自然の暴力[507/1000]

人類は「文明」の力で自然を克服した。

 

だが、隠遁の森においては、自然の暴力を前にして、我が精神はどこにも逃げられん。服従あるのみか。それとも、ヴォルテールが地震に反抗したように、自然の残忍な仕打ちに人間の意地を示すべきか。

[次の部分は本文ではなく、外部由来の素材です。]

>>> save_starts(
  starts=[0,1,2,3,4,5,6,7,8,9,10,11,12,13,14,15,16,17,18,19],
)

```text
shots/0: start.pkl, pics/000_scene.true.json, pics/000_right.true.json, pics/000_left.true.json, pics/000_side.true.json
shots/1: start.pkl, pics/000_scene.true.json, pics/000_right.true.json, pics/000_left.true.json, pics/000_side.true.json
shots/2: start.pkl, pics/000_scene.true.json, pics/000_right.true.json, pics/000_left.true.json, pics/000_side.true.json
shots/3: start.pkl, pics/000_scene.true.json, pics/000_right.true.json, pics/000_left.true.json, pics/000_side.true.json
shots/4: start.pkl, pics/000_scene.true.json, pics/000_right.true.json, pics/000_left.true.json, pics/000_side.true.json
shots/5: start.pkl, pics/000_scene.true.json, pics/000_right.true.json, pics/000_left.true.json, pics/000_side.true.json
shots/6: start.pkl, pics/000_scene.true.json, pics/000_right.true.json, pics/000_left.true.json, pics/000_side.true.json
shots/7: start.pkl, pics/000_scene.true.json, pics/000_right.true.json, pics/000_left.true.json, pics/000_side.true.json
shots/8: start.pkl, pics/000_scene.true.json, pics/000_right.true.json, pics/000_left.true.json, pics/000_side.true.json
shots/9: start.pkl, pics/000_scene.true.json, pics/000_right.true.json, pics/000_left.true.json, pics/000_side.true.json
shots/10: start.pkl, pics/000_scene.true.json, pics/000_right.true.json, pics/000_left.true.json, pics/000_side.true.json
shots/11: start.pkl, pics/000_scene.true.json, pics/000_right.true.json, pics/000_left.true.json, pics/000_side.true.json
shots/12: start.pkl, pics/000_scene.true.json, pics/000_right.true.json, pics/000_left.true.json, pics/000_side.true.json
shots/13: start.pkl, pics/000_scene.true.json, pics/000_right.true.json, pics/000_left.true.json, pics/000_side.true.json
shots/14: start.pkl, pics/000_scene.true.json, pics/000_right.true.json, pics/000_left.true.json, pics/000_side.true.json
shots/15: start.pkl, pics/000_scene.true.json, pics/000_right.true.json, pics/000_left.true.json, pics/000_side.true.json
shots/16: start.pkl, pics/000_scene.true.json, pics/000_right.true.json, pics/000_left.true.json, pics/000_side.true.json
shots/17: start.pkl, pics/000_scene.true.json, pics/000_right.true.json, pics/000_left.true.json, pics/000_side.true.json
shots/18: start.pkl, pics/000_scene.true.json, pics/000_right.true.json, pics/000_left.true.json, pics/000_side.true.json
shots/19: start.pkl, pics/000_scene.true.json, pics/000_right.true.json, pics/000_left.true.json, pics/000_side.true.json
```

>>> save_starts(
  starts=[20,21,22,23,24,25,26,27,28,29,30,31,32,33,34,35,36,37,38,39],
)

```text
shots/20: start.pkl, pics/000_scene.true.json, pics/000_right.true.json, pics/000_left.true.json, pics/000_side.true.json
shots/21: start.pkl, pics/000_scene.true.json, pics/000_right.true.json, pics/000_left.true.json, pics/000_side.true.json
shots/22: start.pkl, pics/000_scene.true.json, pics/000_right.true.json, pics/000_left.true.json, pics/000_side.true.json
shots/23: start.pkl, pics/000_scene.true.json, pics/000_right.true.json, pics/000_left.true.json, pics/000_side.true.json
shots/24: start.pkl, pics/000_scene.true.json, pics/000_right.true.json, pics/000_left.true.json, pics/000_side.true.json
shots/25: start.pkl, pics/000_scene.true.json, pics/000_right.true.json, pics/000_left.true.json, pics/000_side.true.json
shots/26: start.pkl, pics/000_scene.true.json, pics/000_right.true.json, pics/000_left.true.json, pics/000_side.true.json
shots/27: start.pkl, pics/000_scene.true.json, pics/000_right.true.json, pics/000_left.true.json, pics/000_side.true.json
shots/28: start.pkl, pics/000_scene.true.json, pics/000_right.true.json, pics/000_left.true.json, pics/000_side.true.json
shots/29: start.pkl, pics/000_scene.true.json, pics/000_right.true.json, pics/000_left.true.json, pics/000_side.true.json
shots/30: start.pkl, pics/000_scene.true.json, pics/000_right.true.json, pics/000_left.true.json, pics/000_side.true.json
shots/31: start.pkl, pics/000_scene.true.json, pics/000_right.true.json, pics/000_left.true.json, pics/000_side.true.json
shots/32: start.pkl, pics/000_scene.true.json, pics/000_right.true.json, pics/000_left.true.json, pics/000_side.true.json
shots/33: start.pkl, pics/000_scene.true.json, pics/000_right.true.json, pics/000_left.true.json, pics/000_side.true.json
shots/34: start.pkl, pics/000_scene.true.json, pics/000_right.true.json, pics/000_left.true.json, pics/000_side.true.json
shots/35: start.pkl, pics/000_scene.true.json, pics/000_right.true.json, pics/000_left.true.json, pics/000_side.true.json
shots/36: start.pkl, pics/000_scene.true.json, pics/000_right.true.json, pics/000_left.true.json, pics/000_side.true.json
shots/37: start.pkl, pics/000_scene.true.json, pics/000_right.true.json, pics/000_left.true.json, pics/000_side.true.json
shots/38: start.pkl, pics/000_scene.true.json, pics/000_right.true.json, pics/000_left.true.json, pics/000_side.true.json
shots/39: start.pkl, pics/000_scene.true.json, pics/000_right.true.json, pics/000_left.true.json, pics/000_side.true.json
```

森はおそろしいうなり声をあげる。葉は枯れ落ち、木々は色を失い、森は冷気を孕み、凄惨な形相でせまってくる。あの凍てつく風が怖ろしい。あの豪雨が、あの吹雪がおそろしい。俺は果たしていきのびられるのか?森にひとり、このボロ小屋で、冬を越せるか?

 

手足の感覚はなくなり、飢えが精神を蝕む。温かい部屋と快適な暮らしは、自然に対する人類の名誉ある勝利だったのか?人間の文明の進歩をもっと崇めるべきだったろうか?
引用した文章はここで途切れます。